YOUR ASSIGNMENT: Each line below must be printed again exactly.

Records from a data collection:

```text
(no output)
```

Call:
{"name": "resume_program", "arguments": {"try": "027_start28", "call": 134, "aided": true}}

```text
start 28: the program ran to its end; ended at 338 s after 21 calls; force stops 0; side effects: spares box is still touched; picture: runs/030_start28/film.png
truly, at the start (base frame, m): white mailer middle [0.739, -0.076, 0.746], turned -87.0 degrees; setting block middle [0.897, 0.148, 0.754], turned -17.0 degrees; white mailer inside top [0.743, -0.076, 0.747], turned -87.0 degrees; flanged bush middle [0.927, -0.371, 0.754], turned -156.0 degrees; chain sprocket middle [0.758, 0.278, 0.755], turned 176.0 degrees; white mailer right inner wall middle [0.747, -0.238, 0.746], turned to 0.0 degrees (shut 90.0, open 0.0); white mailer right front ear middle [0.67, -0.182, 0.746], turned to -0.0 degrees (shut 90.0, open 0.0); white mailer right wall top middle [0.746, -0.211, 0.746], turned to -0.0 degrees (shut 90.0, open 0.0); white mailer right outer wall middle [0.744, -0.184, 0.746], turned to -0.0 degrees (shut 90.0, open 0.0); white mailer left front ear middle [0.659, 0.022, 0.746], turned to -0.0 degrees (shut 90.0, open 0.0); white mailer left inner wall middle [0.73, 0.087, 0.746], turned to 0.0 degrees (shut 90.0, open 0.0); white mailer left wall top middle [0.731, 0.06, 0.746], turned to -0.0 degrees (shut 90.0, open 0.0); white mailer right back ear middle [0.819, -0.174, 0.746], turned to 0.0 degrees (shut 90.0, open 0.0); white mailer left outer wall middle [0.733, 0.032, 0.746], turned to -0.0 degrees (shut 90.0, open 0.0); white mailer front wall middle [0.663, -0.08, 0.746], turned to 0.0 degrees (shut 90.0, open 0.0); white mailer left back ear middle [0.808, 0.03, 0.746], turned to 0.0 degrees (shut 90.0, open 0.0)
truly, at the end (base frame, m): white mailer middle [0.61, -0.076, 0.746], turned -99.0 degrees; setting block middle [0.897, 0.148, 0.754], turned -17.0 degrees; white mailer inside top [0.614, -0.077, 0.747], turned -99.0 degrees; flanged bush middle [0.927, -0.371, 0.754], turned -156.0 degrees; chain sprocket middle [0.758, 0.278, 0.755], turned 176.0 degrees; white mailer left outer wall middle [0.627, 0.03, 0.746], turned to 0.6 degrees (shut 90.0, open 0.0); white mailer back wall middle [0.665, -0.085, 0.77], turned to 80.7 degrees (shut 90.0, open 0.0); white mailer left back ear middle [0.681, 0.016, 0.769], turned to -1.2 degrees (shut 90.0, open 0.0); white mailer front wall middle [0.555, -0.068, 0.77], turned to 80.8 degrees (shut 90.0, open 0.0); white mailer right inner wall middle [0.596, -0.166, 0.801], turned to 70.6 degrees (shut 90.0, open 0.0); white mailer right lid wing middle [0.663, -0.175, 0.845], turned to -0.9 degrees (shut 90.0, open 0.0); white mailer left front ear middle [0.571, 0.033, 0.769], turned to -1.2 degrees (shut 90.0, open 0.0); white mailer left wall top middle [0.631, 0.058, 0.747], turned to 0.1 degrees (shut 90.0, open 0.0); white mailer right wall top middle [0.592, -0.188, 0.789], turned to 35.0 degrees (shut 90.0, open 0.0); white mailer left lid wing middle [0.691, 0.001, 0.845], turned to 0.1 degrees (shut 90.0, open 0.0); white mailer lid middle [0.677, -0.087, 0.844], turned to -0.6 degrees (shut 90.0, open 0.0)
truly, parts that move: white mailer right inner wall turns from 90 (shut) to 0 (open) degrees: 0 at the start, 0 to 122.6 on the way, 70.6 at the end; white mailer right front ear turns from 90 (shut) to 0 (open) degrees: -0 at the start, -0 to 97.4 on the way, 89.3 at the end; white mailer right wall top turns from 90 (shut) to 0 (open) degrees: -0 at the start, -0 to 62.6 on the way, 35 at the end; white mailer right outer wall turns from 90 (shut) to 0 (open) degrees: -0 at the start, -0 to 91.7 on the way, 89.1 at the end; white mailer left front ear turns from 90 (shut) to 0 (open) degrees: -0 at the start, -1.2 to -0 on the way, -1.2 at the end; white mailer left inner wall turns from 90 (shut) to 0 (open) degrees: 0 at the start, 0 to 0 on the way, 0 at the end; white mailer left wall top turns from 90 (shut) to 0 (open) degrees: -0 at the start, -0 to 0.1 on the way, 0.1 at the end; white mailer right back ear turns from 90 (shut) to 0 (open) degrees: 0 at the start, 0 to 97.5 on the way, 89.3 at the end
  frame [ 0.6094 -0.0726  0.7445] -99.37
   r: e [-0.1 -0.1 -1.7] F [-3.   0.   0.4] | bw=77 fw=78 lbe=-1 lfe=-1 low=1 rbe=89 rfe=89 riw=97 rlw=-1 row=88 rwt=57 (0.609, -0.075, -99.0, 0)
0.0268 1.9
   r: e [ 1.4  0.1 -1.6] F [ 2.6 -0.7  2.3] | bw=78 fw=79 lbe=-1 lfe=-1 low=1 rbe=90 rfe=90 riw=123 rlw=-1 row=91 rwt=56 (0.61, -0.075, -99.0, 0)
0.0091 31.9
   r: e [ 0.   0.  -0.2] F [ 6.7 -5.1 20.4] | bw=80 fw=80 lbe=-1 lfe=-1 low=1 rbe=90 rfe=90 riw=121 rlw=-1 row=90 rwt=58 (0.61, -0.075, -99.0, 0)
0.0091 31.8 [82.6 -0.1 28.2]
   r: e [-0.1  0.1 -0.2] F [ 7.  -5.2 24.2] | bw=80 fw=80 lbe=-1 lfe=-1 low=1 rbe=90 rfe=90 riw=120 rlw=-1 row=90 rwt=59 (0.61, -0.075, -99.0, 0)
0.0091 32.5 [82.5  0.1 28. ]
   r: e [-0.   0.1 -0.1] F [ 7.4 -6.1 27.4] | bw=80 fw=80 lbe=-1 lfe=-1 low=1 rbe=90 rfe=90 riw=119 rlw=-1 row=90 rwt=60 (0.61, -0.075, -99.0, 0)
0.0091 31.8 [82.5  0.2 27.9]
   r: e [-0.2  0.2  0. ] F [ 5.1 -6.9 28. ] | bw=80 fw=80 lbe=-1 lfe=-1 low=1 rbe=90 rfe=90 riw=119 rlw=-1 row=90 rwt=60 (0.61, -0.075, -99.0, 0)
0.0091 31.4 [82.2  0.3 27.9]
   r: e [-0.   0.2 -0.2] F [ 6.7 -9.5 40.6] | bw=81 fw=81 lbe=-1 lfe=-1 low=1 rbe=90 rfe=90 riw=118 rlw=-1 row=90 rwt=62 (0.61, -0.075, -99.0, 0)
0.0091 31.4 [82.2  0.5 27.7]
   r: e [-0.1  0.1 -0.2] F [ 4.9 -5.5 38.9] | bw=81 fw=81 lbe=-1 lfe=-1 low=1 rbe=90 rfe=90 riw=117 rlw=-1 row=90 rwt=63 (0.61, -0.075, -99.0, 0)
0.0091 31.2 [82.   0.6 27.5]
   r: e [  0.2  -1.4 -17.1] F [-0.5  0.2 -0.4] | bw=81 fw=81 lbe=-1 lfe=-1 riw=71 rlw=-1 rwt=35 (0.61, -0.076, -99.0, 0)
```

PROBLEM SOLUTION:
```text
(no output)
```

Call:
{"name": "resume_program", "arguments": {"try": "027_start28", "call": 134, "aided": true}}

```text
start 28: the program ran to its end; ended at 338 s after 21 calls; force stops 0; side effects: spares box is still touched; picture: runs/030_start28/film.png
truly, at the start (base frame, m): white mailer middle [0.739, -0.076, 0.746], turned -87.0 degrees; setting block middle [0.897, 0.148, 0.754], turned -17.0 degrees; white mailer inside top [0.743, -0.076, 0.747], turned -87.0 degrees; flanged bush middle [0.927, -0.371, 0.754], turned -156.0 degrees; chain sprocket middle [0.758, 0.278, 0.755], turned 176.0 degrees; white mailer right inner wall middle [0.747, -0.238, 0.746], turned to 0.0 degrees (shut 90.0, open 0.0); white mailer right front ear middle [0.67, -0.182, 0.746], turned to -0.0 degrees (shut 90.0, open 0.0); white mailer right wall top middle [0.746, -0.211, 0.746], turned to -0.0 degrees (shut 90.0, open 0.0); white mailer right outer wall middle [0.744, -0.184, 0.746], turned to -0.0 degrees (shut 90.0, open 0.0); white mailer left front ear middle [0.659, 0.022, 0.746], turned to -0.0 degrees (shut 90.0, open 0.0); white mailer left inner wall middle [0.73, 0.087, 0.746], turned to 0.0 degrees (shut 90.0, open 0.0); white mailer left wall top middle [0.731, 0.06, 0.746], turned to -0.0 degrees (shut 90.0, open 0.0); white mailer right back ear middle [0.819, -0.174, 0.746], turned to 0.0 degrees (shut 90.0, open 0.0); white mailer left outer wall middle [0.733, 0.032, 0.746], turned to -0.0 degrees (shut 90.0, open 0.0); white mailer front wall middle [0.663, -0.08, 0.746], turned to 0.0 degrees (shut 90.0, open 0.0); white mailer left back ear middle [0.808, 0.03, 0.746], turned to 0.0 degrees (shut 90.0, open 0.0)
truly, at the end (base frame, m): white mailer middle [0.61, -0.076, 0.746], turned -99.0 degrees; setting block middle [0.897, 0.148, 0.754], turned -17.0 degrees; white mailer inside top [0.614, -0.077, 0.747], turned -99.0 degrees; flanged bush middle [0.927, -0.371, 0.754], turned -156.0 degrees; chain sprocket middle [0.758, 0.278, 0.755], turned 176.0 degrees; white mailer left outer wall middle [0.627, 0.03, 0.746], turned to 0.6 degrees (shut 90.0, open 0.0); white mailer back wall middle [0.665, -0.085, 0.77], turned to 80.7 degrees (shut 90.0, open 0.0); white mailer left back ear middle [0.681, 0.016, 0.769], turned to -1.2 degrees (shut 90.0, open 0.0); white mailer front wall middle [0.555, -0.068, 0.77], turned to 80.8 degrees (shut 90.0, open 0.0); white mailer right inner wall middle [0.596, -0.166, 0.801], turned to 70.6 degrees (shut 90.0, open 0.0); white mailer right lid wing middle [0.663, -0.175, 0.845], turned to -0.9 degrees (shut 90.0, open 0.0); white mailer left front ear middle [0.571, 0.033, 0.769], turned to -1.2 degrees (shut 90.0, open 0.0); white mailer left wall top middle [0.631, 0.058, 0.747], turned to 0.1 degrees (shut 90.0, open 0.0); white mailer right wall top middle [0.592, -0.188, 0.789], turned to 35.0 degrees (shut 90.0, open 0.0); white mailer left lid wing middle [0.691, 0.001, 0.845], turned to 0.1 degrees (shut 90.0, open 0.0); white mailer lid middle [0.677, -0.087, 0.844], turned to -0.6 degrees (shut 90.0, open 0.0)
truly, parts that move: white mailer right inner wall turns from 90 (shut) to 0 (open) degrees: 0 at the start, 0 to 122.6 on the way, 70.6 at the end; white mailer right front ear turns from 90 (shut) to 0 (open) degrees: -0 at the start, -0 to 97.4 on the way, 89.3 at the end; white mailer right wall top turns from 90 (shut) to 0 (open) degrees: -0 at the start, -0 to 62.6 on the way, 35 at the end; white mailer right outer wall turns from 90 (shut) to 0 (open) degrees: -0 at the start, -0 to 91.7 on the way, 89.1 at the end; white mailer left front ear turns from 90 (shut) to 0 (open) degrees: -0 at the start, -1.2 to -0 on the way, -1.2 at the end; white mailer left inner wall turns from 90 (shut) to 0 (open) degrees: 0 at the start, 0 to 0 on the way, 0 at the end; white mailer left wall top turns from 90 (shut) to 0 (open) degrees: -0 at the start, -0 to 0.1 on the way, 0.1 at the end; white mailer right back ear turns from 90 (shut) to 0 (open) degrees: 0 at the start, 0 to 97.5 on the way, 89.3 at the end
  frame [ 0.6094 -0.0726  0.7445] -99.37
   r: e [-0.1 -0.1 -1.7] F [-3.   0.   0.4] | bw=77 fw=78 lbe=-1 lfe=-1 low=1 rbe=89 rfe=89 riw=97 rlw=-1 row=88 rwt=57 (0.609, -0.075, -99.0, 0)
0.0268 1.9
   r: e [ 1.4  0.1 -1.6] F [ 2.6 -0.7  2.3] | bw=78 fw=79 lbe=-1 lfe=-1 low=1 rbe=90 rfe=90 riw=123 rlw=-1 row=91 rwt=56 (0.61, -0.075, -99.0, 0)
0.0091 31.9
   r: e [ 0.   0.  -0.2] F [ 6.7 -5.1 20.4] | bw=80 fw=80 lbe=-1 lfe=-1 low=1 rbe=90 rfe=90 riw=121 rlw=-1 row=90 rwt=58 (0.61, -0.075, -99.0, 0)
0.0091 31.8 [82.6 -0.1 28.2]
   r: e [-0.1  0.1 -0.2] F [ 7.  -5.2 24.2] | bw=80 fw=80 lbe=-1 lfe=-1 low=1 rbe=90 rfe=90 riw=120 rlw=-1 row=90 rwt=59 (0.61, -0.075, -99.0, 0)
0.0091 32.5 [82.5  0.1 28. ]
   r: e [-0.   0.1 -0.1] F [ 7.4 -6.1 27.4] | bw=80 fw=80 lbe=-1 lfe=-1 low=1 rbe=90 rfe=90 riw=119 rlw=-1 row=90 rwt=60 (0.61, -0.075, -99.0, 0)
0.0091 31.8 [82.5  0.2 27.9]
   r: e [-0.2  0.2  0. ] F [ 5.1 -6.9 28. ] | bw=80 fw=80 lbe=-1 lfe=-1 low=1 rbe=90 rfe=90 riw=119 rlw=-1 row=90 rwt=60 (0.61, -0.075, -99.0, 0)
0.0091 31.4 [82.2  0.3 27.9]
   r: e [-0.   0.2 -0.2] F [ 6.7 -9.5 40.6] | bw=81 fw=81 lbe=-1 lfe=-1 low=1 rbe=90 rfe=90 riw=118 rlw=-1 row=90 rwt=62 (0.61, -0.075, -99.0, 0)
0.0091 31.4 [82.2  0.5 27.7]
   r: e [-0.1  0.1 -0.2] F [ 4.9 -5.5 38.9] | bw=81 fw=81 lbe=-1 lfe=-1 low=1 rbe=90 rfe=90 riw=117 rlw=-1 row=90 rwt=63 (0.61, -0.075, -99.0, 0)
0.0091 31.2 [82.   0.6 27.5]
   r: e [  0.2  -1.4 -17.1] F [-0.5  0.2 -0.4] | bw=81 fw=81 lbe=-1 lfe=-1 riw=71 rlw=-1 rwt=35 (0.61, -0.076, -99.0, 0)
```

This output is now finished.